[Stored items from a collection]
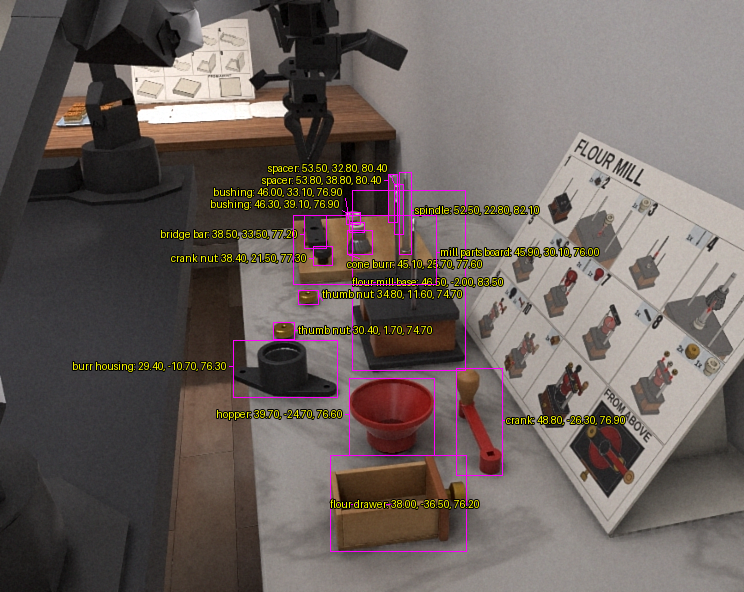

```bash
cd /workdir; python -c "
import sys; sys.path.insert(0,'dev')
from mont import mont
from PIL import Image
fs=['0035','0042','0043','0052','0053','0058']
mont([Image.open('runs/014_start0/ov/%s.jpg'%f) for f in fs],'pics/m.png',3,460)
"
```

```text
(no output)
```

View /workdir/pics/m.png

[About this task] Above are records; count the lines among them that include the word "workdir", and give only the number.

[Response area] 2